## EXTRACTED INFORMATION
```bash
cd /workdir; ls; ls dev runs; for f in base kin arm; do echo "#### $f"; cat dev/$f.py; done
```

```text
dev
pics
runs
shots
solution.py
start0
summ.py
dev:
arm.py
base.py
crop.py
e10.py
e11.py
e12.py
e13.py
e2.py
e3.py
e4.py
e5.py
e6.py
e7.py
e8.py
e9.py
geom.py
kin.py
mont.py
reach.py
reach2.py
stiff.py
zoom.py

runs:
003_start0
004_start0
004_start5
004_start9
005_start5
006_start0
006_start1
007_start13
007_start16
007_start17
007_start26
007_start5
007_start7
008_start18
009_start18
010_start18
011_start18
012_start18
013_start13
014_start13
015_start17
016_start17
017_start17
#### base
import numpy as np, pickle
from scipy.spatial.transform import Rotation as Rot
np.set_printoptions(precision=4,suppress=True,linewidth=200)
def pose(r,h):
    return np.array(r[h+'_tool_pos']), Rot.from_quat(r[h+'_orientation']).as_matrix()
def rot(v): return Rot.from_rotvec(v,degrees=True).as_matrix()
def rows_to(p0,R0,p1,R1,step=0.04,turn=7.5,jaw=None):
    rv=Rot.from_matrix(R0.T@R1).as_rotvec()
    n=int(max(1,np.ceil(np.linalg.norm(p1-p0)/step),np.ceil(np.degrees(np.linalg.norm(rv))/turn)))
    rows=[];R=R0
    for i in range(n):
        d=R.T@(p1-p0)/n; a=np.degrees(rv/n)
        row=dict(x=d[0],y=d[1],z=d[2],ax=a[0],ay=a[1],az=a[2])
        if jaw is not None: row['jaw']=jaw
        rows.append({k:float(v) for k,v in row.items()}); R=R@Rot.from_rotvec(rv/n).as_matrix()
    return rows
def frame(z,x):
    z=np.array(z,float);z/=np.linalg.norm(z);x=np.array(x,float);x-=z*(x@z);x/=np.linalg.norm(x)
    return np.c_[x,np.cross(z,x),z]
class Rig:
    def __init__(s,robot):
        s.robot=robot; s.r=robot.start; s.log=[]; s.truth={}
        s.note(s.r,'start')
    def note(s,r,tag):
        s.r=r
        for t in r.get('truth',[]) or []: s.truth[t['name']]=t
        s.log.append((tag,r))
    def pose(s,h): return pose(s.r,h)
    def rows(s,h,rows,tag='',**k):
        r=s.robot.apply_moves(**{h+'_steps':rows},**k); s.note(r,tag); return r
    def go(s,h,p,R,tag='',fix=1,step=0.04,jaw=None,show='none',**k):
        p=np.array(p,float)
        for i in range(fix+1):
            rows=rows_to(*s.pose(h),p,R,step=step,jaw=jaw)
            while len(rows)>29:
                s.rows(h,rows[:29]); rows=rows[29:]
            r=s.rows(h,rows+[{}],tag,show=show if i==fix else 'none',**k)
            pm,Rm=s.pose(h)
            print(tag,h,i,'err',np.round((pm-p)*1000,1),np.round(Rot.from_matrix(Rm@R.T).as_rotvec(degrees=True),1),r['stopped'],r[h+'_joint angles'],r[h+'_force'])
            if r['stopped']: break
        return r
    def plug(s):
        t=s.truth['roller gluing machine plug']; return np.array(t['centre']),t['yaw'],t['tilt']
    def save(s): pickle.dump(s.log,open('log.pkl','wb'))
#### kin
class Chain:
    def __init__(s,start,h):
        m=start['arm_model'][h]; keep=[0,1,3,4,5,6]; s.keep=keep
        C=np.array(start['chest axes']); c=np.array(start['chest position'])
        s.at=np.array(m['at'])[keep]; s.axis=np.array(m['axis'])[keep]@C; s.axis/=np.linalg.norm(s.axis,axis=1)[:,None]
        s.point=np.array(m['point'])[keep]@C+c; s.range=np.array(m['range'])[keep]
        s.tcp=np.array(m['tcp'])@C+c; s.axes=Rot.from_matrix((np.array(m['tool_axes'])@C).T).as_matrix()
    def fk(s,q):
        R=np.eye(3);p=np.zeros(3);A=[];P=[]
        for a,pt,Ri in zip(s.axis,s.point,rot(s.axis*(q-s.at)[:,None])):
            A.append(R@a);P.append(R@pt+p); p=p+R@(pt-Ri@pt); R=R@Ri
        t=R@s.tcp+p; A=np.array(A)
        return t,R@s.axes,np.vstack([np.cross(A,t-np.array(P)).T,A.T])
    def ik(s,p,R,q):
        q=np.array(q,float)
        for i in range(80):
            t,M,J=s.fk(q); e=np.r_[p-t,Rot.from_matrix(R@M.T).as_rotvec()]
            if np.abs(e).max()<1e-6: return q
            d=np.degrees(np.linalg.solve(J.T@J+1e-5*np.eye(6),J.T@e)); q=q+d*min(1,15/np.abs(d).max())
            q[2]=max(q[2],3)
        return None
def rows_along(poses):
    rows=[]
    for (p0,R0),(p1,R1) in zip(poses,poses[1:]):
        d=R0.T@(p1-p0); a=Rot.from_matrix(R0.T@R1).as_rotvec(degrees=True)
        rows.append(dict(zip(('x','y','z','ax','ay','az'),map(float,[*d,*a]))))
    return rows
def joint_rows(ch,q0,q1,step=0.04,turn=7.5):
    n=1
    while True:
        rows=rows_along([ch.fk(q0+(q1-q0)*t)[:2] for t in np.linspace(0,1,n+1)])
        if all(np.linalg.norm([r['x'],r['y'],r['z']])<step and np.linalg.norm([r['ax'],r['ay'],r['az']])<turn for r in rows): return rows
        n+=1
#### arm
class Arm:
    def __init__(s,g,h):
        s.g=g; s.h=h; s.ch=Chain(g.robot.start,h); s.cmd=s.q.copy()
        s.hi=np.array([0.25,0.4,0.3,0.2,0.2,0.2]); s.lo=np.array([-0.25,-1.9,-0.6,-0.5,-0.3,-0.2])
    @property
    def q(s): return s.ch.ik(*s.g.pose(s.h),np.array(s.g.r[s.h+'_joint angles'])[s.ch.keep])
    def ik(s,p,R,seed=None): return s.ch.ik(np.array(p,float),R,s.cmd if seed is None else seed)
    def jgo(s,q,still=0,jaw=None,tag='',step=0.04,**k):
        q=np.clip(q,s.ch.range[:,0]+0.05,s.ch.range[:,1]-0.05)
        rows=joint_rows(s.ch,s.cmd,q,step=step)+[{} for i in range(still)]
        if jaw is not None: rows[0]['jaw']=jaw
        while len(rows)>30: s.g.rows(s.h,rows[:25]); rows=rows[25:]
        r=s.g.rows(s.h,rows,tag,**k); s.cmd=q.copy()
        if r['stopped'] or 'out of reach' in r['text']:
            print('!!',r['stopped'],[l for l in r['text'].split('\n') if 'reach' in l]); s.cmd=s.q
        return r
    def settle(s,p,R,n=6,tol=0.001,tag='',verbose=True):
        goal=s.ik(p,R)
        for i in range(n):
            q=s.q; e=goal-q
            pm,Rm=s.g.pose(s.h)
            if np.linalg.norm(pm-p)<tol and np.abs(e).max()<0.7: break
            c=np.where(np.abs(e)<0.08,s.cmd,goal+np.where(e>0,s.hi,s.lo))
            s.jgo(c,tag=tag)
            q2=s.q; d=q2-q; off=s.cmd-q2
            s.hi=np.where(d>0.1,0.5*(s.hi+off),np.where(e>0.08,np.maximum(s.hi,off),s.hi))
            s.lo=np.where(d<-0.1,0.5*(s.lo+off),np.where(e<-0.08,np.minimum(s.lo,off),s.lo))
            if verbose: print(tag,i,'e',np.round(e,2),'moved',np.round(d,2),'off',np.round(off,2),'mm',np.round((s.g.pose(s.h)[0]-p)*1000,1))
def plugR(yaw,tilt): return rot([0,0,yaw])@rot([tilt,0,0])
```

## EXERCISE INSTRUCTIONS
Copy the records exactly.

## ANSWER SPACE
```bash
cd /workdir; ls; ls dev runs; for f in base kin arm; do echo "#### $f"; cat dev/$f.py; done
```

```text
dev
pics
runs
shots
solution.py
start0
summ.py
dev:
arm.py
base.py
crop.py
e10.py
e11.py
e12.py
e13.py
e2.py
e3.py
e4.py
e5.py
e6.py
e7.py
e8.py
e9.py
geom.py
kin.py
mont.py
reach.py
reach2.py
stiff.py
zoom.py

runs:
003_start0
004_start0
004_start5
004_start9
005_start5
006_start0
006_start1
007_start13
007_start16
007_start17
007_start26
007_start5
007_start7
008_start18
009_start18
010_start18
011_start18
012_start18
013_start13
014_start13
015_start17
016_start17
017_start17
#### base
import numpy as np, pickle
from scipy.spatial.transform import Rotation as Rot
np.set_printoptions(precision=4,suppress=True,linewidth=200)
def pose(r,h):
    return np.array(r[h+'_tool_pos']), Rot.from_quat(r[h+'_orientation']).as_matrix()
def rot(v): return Rot.from_rotvec(v,degrees=True).as_matrix()
def rows_to(p0,R0,p1,R1,step=0.04,turn=7.5,jaw=None):
    rv=Rot.from_matrix(R0.T@R1).as_rotvec()
    n=int(max(1,np.ceil(np.linalg.norm(p1-p0)/step),np.ceil(np.degrees(np.linalg.norm(rv))/turn)))
    rows=[];R=R0
    for i in range(n):
        d=R.T@(p1-p0)/n; a=np.degrees(rv/n)
        row=dict(x=d[0],y=d[1],z=d[2],ax=a[0],ay=a[1],az=a[2])
        if jaw is not None: row['jaw']=jaw
        rows.append({k:float(v) for k,v in row.items()}); R=R@Rot.from_rotvec(rv/n).as_matrix()
    return rows
def frame(z,x):
    z=np.array(z,float);z/=np.linalg.norm(z);x=np.array(x,float);x-=z*(x@z);x/=np.linalg.norm(x)
    return np.c_[x,np.cross(z,x),z]
class Rig:
    def __init__(s,robot):
        s.robot=robot; s.r=robot.start; s.log=[]; s.truth={}
        s.note(s.r,'start')
    def note(s,r,tag):
        s.r=r
        for t in r.get('truth',[]) or []: s.truth[t['name']]=t
        s.log.append((tag,r))
    def pose(s,h): return pose(s.r,h)
    def rows(s,h,rows,tag='',**k):
        r=s.robot.apply_moves(**{h+'_steps':rows},**k); s.note(r,tag); return r
    def go(s,h,p,R,tag='',fix=1,step=0.04,jaw=None,show='none',**k):
        p=np.array(p,float)
        for i in range(fix+1):
            rows=rows_to(*s.pose(h),p,R,step=step,jaw=jaw)
            while len(rows)>29:
                s.rows(h,rows[:29]); rows=rows[29:]
            r=s.rows(h,rows+[{}],tag,show=show if i==fix else 'none',**k)
            pm,Rm=s.pose(h)
            print(tag,h,i,'err',np.round((pm-p)*1000,1),np.round(Rot.from_matrix(Rm@R.T).as_rotvec(degrees=True),1),r['stopped'],r[h+'_joint angles'],r[h+'_force'])
            if r['stopped']: break
        return r
    def plug(s):
        t=s.truth['roller gluing machine plug']; return np.array(t['centre']),t['yaw'],t['tilt']
    def save(s): pickle.dump(s.log,open('log.pkl','wb'))
#### kin
class Chain:
    def __init__(s,start,h):
        m=start['arm_model'][h]; keep=[0,1,3,4,5,6]; s.keep=keep
        C=np.array(start['chest axes']); c=np.array(start['chest position'])
        s.at=np.array(m['at'])[keep]; s.axis=np.array(m['axis'])[keep]@C; s.axis/=np.linalg.norm(s.axis,axis=1)[:,None]
        s.point=np.array(m['point'])[keep]@C+c; s.range=np.array(m['range'])[keep]
        s.tcp=np.array(m['tcp'])@C+c; s.axes=Rot.from_matrix((np.array(m['tool_axes'])@C).T).as_matrix()
    def fk(s,q):
        R=np.eye(3);p=np.zeros(3);A=[];P=[]
        for a,pt,Ri in zip(s.axis,s.point,rot(s.axis*(q-s.at)[:,None])):
            A.append(R@a);P.append(R@pt+p); p=p+R@(pt-Ri@pt); R=R@Ri
        t=R@s.tcp+p; A=np.array(A)
        return t,R@s.axes,np.vstack([np.cross(A,t-np.array(P)).T,A.T])
    def ik(s,p,R,q):
        q=np.array(q,float)
        for i in range(80):
            t,M,J=s.fk(q); e=np.r_[p-t,Rot.from_matrix(R@M.T).as_rotvec()]
            if np.abs(e).max()<1e-6: return q
            d=np.degrees(np.linalg.solve(J.T@J+1e-5*np.eye(6),J.T@e)); q=q+d*min(1,15/np.abs(d).max())
            q[2]=max(q[2],3)
        return None
def rows_along(poses):
    rows=[]
    for (p0,R0),(p1,R1) in zip(poses,poses[1:]):
        d=R0.T@(p1-p0); a=Rot.from_matrix(R0.T@R1).as_rotvec(degrees=True)
        rows.append(dict(zip(('x','y','z','ax','ay','az'),map(float,[*d,*a]))))
    return rows
def joint_rows(ch,q0,q1,step=0.04,turn=7.5):
    n=1
    while True:
        rows=rows_along([ch.fk(q0+(q1-q0)*t)[:2] for t in np.linspace(0,1,n+1)])
        if all(np.linalg.norm([r['x'],r['y'],r['z']])<step and np.linalg.norm([r['ax'],r['ay'],r['az']])<turn for r in rows): return rows
        n+=1
#### arm
class Arm:
    def __init__(s,g,h):
        s.g=g; s.h=h; s.ch=Chain(g.robot.start,h); s.cmd=s.q.copy()
        s.hi=np.array([0.25,0.4,0.3,0.2,0.2,0.2]); s.lo=np.array([-0.25,-1.9,-0.6,-0.5,-0.3,-0.2])
    @property
    def q(s): return s.ch.ik(*s.g.pose(s.h),np.array(s.g.r[s.h+'_joint angles'])[s.ch.keep])
    def ik(s,p,R,seed=None): return s.ch.ik(np.array(p,float),R,s.cmd if seed is None else seed)
    def jgo(s,q,still=0,jaw=None,tag='',step=0.04,**k):
        q=np.clip(q,s.ch.range[:,0]+0.05,s.ch.range[:,1]-0.05)
        rows=joint_rows(s.ch,s.cmd,q,step=step)+[{} for i in range(still)]
        if jaw is not None: rows[0]['jaw']=jaw
        while len(rows)>30: s.g.rows(s.h,rows[:25]); rows=rows[25:]
        r=s.g.rows(s.h,rows,tag,**k); s.cmd=q.copy()
        if r['stopped'] or 'out of reach' in r['text']:
            print('!!',r['stopped'],[l for l in r['text'].split('\n') if 'reach' in l]); s.cmd=s.q
        return r
    def settle(s,p,R,n=6,tol=0.001,tag='',verbose=True):
        goal=s.ik(p,R)
        for i in range(n):
            q=s.q; e=goal-q
            pm,Rm=s.g.pose(s.h)
            if np.linalg.norm(pm-p)<tol and np.abs(e).max()<0.7: break
            c=np.where(np.abs(e)<0.08,s.cmd,goal+np.where(e>0,s.hi,s.lo))
            s.jgo(c,tag=tag)
            q2=s.q; d=q2-q; off=s.cmd-q2
            s.hi=np.where(d>0.1,0.5*(s.hi+off),np.where(e>0.08,np.maximum(s.hi,off),s.hi))
            s.lo=np.where(d<-0.1,0.5*(s.lo+off),np.where(e<-0.08,np.minimum(s.lo,off),s.lo))
            if verbose: print(tag,i,'e',np.round(e,2),'moved',np.round(d,2),'off',np.round(off,2),'mm',np.round((s.g.pose(s.h)[0]-p)*1000,1))
def plugR(yaw,tilt): return rot([0,0,yaw])@rot([tilt,0,0])
```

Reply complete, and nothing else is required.